When stepping on an unforeseen, undetected icy surface, the most susceptible phase of the gait for loss of balance is the heel strike. As a person walks across a surface, such as a parking lot, he is shifting his centre of gravity forward in his base of support with each phase of his gait, and so his weight shifts from foot to foot. The point that weight is shared and shifted is the re-establishment of the base of support, which is when the heel contacts and acts as a stable pivot point to shift body weight onto the forward foot.

If the heel is to act as a weight pivot point, it must be firmly situated on the surface. Because the heel of a shoe or boot is moving forward and away from the body on contact with the surface, a person must rely heavily on friction between the heel of their footwear and the walking surface to create firm, stable contact. It is the lack of friction inherent of icy surfaces that causes the heel strike phase of the gait to fail by allowing the heel to slide instead of plant. When that happens, the body is placed in a prolonged state of instability as the centre of gravity is shifting, which results in one’s feet slipping out from under him such that he falls sideways or backwards before impacting the surface.

Preventive measures
An average person who slips and falls backwards on undetected ice will strike the ground with approximately 2,000 pounds of force, more than enough impact force to tear ligaments, separate joints and fracture bones.

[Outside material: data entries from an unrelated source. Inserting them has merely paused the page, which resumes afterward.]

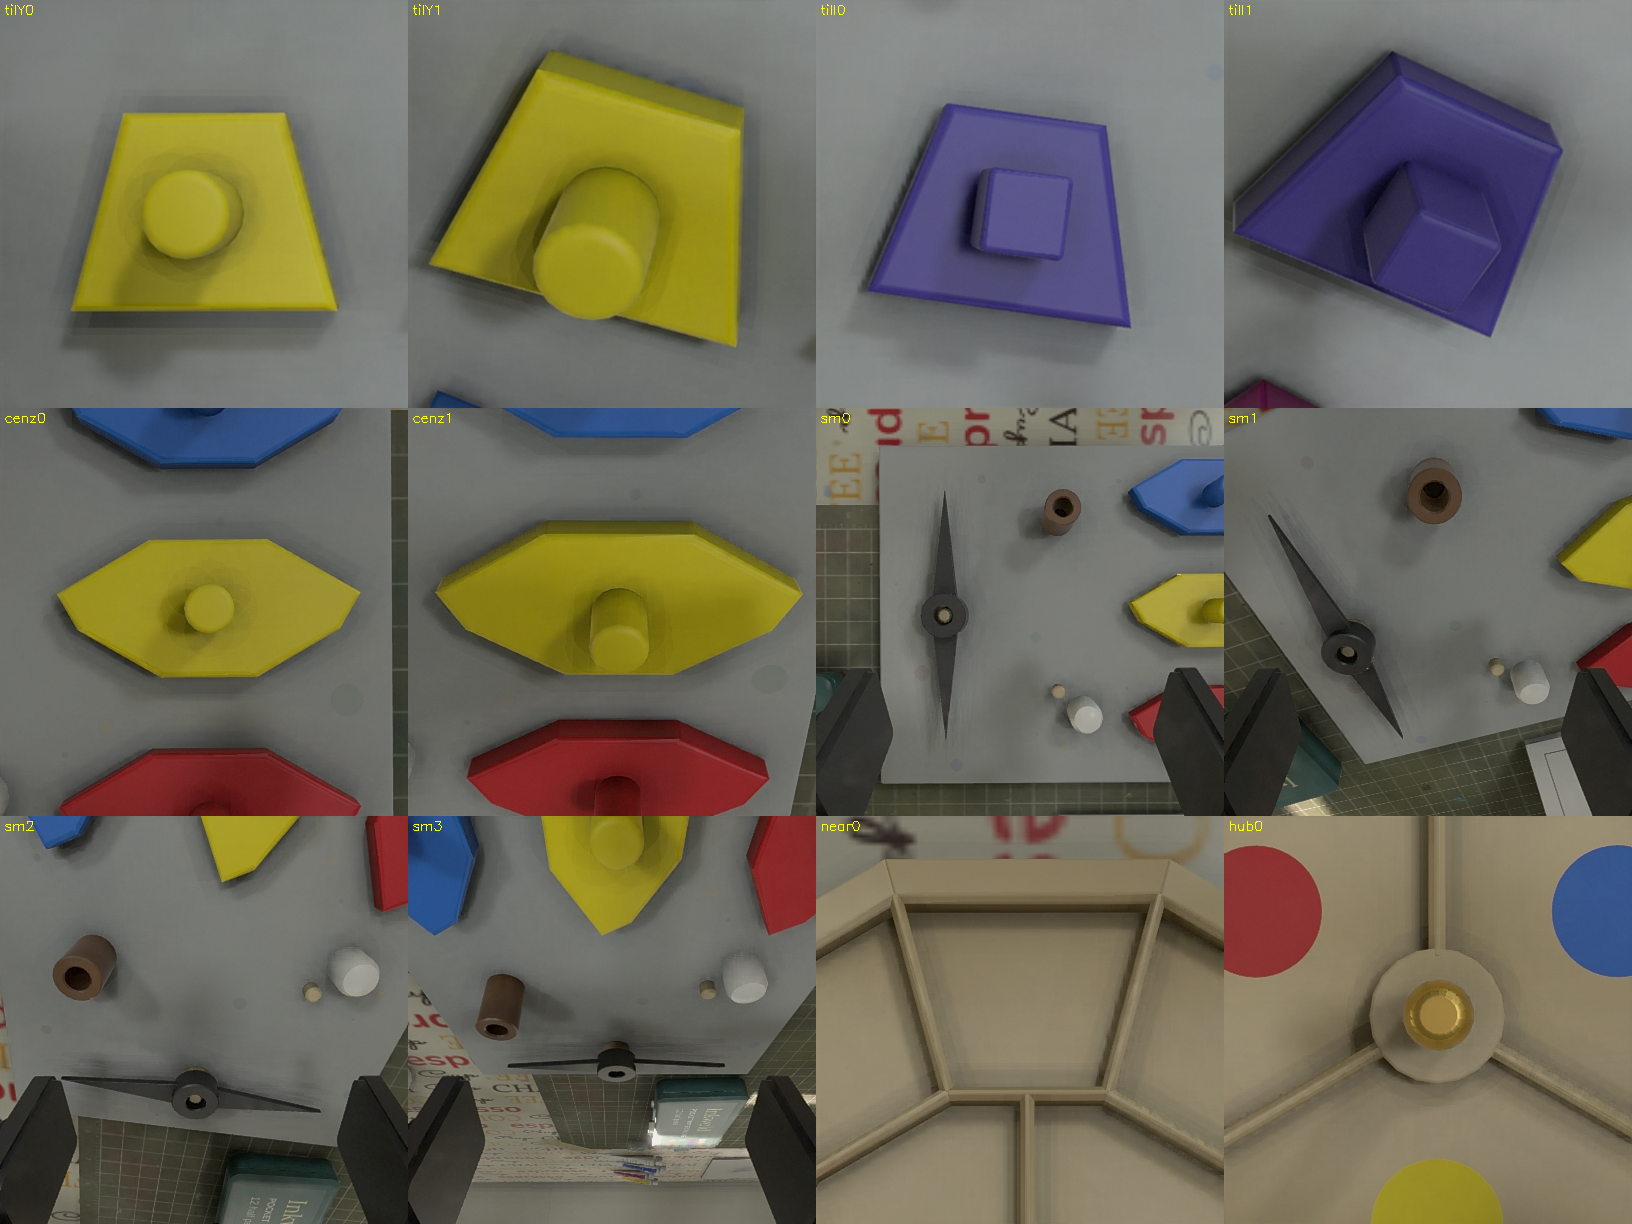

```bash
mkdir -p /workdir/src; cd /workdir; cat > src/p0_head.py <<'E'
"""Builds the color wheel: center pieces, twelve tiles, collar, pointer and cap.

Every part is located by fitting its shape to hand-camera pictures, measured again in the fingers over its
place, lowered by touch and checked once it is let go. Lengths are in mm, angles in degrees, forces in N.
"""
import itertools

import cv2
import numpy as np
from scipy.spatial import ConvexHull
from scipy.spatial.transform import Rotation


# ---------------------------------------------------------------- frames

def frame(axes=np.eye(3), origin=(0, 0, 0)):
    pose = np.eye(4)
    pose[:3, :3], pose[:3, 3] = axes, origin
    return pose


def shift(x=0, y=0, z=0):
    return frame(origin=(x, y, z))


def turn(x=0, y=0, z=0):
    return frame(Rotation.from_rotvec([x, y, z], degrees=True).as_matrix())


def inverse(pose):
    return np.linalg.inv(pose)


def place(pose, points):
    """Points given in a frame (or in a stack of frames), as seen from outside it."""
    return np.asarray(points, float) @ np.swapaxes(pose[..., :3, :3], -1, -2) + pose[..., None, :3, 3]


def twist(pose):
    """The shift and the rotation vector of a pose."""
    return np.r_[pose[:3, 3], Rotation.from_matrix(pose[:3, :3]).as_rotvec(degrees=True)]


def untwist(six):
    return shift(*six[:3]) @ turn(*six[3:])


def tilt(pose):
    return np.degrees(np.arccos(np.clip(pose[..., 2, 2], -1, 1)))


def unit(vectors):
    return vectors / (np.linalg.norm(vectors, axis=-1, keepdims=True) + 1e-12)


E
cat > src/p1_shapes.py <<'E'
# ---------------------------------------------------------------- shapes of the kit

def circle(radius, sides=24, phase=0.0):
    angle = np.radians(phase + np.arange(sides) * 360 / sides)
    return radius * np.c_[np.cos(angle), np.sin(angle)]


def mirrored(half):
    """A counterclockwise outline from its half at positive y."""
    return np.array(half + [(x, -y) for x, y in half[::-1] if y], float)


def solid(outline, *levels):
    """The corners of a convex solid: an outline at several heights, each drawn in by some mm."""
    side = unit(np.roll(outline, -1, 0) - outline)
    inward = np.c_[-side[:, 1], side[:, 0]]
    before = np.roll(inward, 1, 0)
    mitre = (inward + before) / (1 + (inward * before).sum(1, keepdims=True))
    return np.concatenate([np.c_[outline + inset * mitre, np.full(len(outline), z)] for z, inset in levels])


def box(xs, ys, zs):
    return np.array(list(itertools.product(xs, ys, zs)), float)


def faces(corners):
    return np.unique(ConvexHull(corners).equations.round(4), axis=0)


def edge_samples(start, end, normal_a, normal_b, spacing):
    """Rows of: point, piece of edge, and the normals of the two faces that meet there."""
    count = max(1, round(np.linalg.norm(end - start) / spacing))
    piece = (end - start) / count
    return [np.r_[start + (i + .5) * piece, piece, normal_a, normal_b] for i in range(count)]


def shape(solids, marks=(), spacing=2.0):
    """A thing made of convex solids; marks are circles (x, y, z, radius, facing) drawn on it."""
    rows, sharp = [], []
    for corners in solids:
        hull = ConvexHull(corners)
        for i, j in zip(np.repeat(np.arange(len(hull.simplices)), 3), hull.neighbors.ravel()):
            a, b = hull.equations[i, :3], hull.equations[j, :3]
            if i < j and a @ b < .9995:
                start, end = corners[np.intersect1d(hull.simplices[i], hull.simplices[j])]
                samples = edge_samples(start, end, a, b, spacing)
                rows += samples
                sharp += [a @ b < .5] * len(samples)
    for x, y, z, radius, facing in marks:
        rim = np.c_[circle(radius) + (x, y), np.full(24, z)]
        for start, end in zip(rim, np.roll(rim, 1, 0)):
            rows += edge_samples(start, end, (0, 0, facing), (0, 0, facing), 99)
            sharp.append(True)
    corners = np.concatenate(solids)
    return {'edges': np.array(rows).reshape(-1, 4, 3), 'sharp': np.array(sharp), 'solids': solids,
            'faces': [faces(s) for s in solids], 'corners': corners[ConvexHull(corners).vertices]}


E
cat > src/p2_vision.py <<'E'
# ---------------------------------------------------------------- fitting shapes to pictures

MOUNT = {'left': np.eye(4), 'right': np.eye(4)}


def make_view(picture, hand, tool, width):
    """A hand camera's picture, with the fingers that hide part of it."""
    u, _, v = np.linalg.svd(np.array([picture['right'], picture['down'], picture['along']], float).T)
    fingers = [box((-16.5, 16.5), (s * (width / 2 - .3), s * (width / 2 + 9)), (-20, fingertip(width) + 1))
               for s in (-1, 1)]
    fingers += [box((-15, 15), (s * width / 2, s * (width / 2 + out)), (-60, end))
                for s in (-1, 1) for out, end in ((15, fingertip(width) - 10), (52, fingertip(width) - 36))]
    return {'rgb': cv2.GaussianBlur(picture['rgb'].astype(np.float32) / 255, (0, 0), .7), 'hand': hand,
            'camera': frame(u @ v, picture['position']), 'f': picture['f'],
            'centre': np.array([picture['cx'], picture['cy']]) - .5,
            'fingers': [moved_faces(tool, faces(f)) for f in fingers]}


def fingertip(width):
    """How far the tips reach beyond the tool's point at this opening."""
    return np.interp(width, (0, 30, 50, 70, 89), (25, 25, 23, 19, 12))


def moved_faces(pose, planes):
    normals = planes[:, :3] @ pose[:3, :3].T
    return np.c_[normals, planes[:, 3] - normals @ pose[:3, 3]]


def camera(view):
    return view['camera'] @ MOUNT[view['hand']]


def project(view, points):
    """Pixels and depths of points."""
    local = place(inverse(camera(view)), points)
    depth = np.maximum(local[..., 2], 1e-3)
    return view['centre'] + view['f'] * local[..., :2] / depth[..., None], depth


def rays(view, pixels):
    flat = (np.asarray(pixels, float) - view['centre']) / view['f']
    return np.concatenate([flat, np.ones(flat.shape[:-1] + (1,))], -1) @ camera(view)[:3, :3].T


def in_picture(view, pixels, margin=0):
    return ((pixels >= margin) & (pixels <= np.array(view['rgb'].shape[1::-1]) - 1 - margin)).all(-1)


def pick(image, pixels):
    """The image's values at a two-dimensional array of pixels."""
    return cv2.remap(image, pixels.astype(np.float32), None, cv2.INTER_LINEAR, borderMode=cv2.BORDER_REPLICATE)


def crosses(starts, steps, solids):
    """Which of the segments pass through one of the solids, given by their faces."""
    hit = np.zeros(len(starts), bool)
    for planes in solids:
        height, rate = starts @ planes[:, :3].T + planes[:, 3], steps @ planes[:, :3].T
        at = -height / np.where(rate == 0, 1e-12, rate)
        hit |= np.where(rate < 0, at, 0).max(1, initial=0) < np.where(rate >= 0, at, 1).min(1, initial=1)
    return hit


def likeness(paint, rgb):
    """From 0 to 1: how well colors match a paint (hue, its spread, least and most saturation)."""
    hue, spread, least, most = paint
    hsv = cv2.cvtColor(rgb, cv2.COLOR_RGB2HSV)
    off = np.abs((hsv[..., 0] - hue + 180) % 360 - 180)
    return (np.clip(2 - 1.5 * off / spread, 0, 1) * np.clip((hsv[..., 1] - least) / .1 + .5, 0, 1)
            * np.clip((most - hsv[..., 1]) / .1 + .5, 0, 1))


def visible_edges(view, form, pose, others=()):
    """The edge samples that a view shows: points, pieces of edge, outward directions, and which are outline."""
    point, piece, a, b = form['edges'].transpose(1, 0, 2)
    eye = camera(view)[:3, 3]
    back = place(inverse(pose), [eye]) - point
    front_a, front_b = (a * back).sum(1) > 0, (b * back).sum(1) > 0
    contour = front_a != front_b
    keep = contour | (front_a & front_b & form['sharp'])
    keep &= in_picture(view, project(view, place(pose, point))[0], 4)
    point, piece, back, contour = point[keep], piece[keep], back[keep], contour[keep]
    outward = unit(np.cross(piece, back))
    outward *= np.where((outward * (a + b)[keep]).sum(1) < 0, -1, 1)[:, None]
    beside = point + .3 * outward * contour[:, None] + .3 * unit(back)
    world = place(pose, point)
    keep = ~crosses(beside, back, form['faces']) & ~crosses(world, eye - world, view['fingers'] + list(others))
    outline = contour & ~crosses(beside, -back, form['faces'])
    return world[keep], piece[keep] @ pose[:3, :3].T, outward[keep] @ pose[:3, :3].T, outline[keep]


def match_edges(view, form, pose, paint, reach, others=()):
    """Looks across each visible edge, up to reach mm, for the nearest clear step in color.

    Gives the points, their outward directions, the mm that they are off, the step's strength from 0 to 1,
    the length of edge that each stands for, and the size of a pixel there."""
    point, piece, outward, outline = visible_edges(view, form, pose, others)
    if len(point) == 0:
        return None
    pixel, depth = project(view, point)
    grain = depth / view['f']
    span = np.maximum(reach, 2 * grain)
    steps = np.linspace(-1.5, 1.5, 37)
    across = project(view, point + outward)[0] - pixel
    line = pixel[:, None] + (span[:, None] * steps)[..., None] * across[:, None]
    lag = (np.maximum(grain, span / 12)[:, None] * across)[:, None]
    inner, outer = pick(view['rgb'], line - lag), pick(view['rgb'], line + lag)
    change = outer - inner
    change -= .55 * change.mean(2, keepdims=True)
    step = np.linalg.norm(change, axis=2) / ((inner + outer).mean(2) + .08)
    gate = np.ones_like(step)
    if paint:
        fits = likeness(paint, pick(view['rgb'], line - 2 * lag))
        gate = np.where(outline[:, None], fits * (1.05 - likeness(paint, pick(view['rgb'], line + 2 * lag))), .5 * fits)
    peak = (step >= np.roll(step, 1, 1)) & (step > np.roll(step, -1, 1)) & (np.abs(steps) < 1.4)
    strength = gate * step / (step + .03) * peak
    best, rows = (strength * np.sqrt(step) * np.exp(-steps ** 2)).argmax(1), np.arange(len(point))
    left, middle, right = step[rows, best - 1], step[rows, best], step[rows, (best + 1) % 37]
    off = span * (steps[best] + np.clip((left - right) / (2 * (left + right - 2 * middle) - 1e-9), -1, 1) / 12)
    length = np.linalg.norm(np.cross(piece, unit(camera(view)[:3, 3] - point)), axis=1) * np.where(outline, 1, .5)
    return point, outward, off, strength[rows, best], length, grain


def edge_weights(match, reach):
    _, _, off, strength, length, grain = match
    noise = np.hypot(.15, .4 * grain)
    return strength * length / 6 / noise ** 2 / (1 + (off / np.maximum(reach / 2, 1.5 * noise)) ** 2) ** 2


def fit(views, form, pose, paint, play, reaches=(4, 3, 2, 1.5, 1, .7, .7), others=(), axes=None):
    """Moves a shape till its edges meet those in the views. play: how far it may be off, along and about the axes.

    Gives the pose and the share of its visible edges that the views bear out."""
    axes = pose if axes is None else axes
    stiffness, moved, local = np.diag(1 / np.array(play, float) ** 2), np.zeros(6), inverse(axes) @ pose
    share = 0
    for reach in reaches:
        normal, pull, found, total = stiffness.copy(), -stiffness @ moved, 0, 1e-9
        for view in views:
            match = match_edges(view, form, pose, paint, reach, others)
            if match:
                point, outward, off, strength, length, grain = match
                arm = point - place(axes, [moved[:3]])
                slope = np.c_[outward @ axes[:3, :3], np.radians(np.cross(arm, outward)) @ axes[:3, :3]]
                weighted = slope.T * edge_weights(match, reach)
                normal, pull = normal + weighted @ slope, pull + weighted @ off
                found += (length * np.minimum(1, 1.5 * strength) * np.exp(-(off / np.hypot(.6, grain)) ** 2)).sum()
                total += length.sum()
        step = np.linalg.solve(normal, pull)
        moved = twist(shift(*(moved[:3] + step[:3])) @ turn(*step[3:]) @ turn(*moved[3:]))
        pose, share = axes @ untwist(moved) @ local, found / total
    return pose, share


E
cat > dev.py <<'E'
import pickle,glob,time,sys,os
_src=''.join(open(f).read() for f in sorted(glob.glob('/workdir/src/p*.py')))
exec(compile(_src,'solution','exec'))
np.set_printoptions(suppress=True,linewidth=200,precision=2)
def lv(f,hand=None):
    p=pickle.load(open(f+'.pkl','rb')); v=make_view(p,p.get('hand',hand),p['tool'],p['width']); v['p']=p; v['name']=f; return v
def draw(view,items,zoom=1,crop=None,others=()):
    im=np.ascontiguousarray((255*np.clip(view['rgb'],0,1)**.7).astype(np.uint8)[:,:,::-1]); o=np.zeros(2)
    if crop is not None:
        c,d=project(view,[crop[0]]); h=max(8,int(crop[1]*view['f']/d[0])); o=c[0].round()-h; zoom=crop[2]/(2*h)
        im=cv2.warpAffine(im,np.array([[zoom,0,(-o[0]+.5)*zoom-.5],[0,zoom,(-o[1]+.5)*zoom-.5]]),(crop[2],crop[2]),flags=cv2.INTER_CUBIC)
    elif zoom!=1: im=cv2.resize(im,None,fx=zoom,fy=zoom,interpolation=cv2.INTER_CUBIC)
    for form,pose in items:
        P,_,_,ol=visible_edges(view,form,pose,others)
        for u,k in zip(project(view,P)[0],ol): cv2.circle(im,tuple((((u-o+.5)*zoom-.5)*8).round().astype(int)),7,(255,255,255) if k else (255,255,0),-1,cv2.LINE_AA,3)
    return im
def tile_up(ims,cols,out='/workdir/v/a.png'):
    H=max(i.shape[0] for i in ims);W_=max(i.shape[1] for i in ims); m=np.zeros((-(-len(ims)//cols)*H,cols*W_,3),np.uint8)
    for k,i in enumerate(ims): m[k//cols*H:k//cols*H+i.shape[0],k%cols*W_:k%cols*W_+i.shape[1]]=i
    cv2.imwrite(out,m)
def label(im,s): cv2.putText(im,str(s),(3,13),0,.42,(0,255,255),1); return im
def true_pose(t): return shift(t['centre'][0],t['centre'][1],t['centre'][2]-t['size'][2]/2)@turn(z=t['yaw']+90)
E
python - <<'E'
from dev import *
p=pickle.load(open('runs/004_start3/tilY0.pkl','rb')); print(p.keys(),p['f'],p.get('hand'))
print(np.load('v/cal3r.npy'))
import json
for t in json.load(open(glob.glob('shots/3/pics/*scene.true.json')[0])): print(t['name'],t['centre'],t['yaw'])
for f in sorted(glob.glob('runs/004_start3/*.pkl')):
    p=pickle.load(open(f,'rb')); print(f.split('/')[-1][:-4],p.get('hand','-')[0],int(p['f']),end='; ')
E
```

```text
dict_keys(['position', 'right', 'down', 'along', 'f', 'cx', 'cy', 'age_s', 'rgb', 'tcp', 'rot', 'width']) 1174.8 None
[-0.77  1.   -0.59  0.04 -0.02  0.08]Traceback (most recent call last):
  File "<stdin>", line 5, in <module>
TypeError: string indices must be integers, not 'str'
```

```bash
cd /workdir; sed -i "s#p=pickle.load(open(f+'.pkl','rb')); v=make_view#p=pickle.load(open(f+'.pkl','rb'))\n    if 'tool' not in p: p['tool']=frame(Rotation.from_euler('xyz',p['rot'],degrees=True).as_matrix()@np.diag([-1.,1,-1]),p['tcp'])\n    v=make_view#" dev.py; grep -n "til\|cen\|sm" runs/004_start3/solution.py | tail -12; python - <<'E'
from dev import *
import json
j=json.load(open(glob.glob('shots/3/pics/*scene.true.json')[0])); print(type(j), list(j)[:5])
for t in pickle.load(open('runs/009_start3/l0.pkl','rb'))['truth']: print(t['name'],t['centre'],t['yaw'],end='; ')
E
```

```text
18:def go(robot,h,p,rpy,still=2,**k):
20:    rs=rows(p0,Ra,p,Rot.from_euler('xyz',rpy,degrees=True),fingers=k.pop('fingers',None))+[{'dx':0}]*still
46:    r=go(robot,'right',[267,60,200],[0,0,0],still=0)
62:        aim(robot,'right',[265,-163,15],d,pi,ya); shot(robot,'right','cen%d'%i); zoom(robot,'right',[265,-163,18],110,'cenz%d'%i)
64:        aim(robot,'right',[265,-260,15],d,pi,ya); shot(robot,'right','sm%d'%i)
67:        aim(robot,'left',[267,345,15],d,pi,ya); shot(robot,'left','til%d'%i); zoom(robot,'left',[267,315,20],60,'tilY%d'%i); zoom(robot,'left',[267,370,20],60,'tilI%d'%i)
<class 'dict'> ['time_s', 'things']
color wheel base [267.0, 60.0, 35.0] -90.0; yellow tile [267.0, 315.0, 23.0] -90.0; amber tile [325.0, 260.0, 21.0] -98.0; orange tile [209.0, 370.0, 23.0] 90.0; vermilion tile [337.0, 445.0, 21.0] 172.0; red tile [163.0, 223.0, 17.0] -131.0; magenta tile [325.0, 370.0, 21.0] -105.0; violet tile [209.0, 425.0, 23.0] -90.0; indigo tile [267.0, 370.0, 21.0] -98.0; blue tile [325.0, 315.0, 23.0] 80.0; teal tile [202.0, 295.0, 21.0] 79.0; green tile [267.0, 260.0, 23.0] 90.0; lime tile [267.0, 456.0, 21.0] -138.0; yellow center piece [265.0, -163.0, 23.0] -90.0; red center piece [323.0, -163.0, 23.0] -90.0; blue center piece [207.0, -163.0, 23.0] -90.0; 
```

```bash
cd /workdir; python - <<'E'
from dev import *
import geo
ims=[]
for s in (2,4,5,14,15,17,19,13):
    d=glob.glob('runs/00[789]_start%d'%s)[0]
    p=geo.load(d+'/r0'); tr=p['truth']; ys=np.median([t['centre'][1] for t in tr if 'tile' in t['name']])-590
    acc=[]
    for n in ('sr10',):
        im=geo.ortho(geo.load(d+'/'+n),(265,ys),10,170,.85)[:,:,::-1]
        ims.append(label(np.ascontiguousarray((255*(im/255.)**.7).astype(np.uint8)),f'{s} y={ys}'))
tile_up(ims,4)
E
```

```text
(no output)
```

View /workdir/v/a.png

As such, property owners and operators should consider pedestrian vision and gait in their ice management plans for walking surfaces:

  • Surfaces should be well lit and should not rely on distant lighting that will have low angles of reflection off of icy surfaces.
  • Lighting should be uniform and absent of glare at the pedestrian level.
  • Ice mitigation and treatment plans should have a deliberate focus on maintaining adequate friction between footwear and the walking surface through the prevention of ice formation
  • Inspection and maintenance of walking surfaces should be an ongoing endeavour rather than just a component of post-storm cleanup and treatment.
  • Create designated walkways or changes in the mode of operations so as to reduce distraction during pedestrian movements.

Considering human factors such as vision and gait during ice management planning will greatly reduce the probability of ice-related slip and fall incidents and injuries.


George Melchior, ASM, is a registered architect and professional engineer and owns GVM Consulting, based in Portsmouth, N.H. He can be contacted at gwmelchior3@gmail.com. This story was originally published in Snow Business, the official publication of the Snow & Ice Management Association.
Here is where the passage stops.